Introduction
La plupart des entreprises ont alloué un budget pour l'IA, mais peu ont construit les infrastructures de données nécessaires pour obtenir des résultats d'IA évolutifs. Le problème ne réside pas dans la capacité des modèles, mais plutôt dans la discipline des données.
Contexte Technique
Les entreprises qui réussissent avec l'IA ont compris l'importance de la gouvernance des données et de la confiance dans les données. Selon Sunil Varanasy, responsable des données et de l'IA chez Cognizant, « nous essayons tous de résoudre le problème de l'IA, mais nous n'essayons pas de comprendre si nos données sont bonnes, si la qualité des données est bonne, si nous pouvons faire confiance à ces données ». La recherche de Qlik a montré que 97 % des entreprises ont alloué un budget pour l'IA, mais peu ont un cadre de retour sur investissement défini.
Analyse et Implications
L'adoption de l'IA par les entreprises suit le même modèle que l'adoption du cloud il y a 15 ans. Les entreprises sont à des stades différents de leur parcours d'adoption de l'IA. La collaboration entre les entreprises et les fournisseurs de solutions est essentielle pour obtenir des résultats évolutifs.

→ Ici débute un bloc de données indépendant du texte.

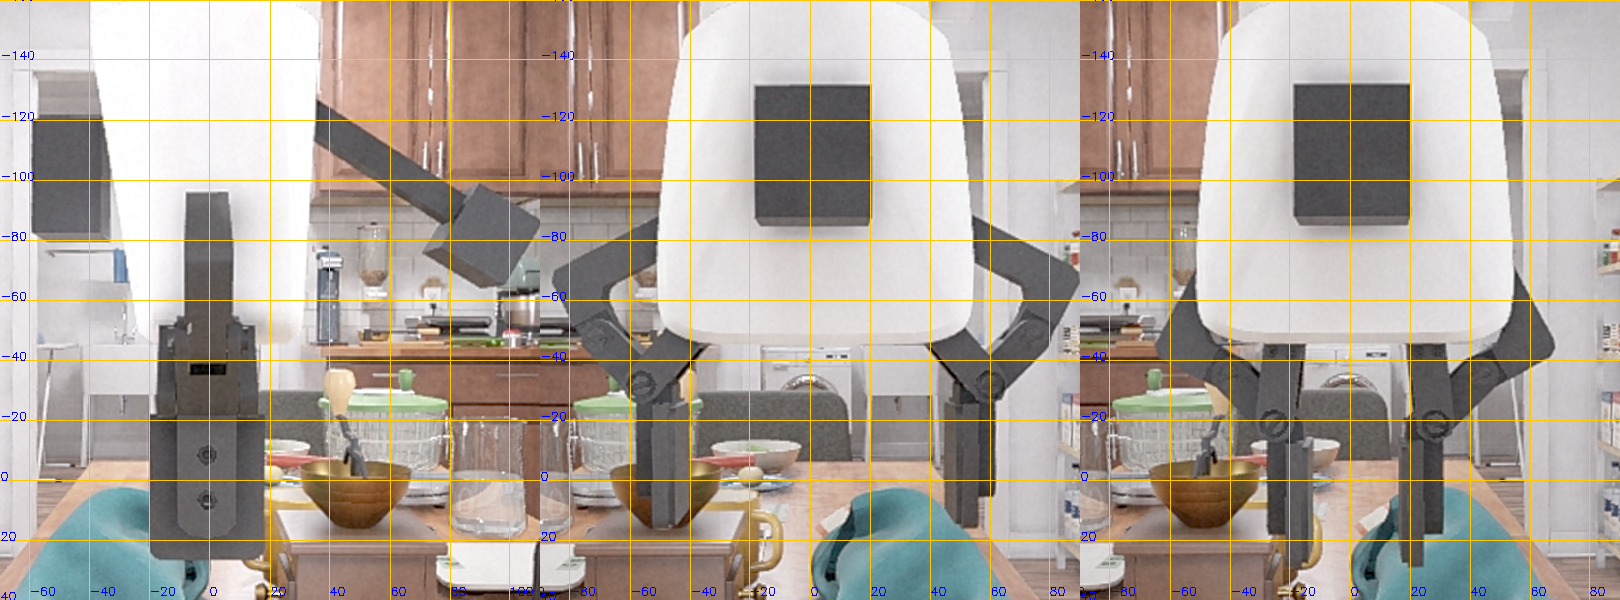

La mise en place d'un écosystème de partenariat et d'une iteration rapide permet d'obtenir des résultats répétitifs.
Perspective
Il est essentiel de surveiller l'évolution de l'adoption de l'IA par les entreprises et de comprendre les défis liés à la gouvernance des données et à la confiance dans les données. Les entreprises doivent établir des fondations de données solides pour obtenir des résultats d'IA évolutifs. La collaboration entre les entreprises et les fournisseurs de solutions sera cruciale pour obtenir des résultats répétitifs et pour faire face aux défis liés à l'adoption de l'IA.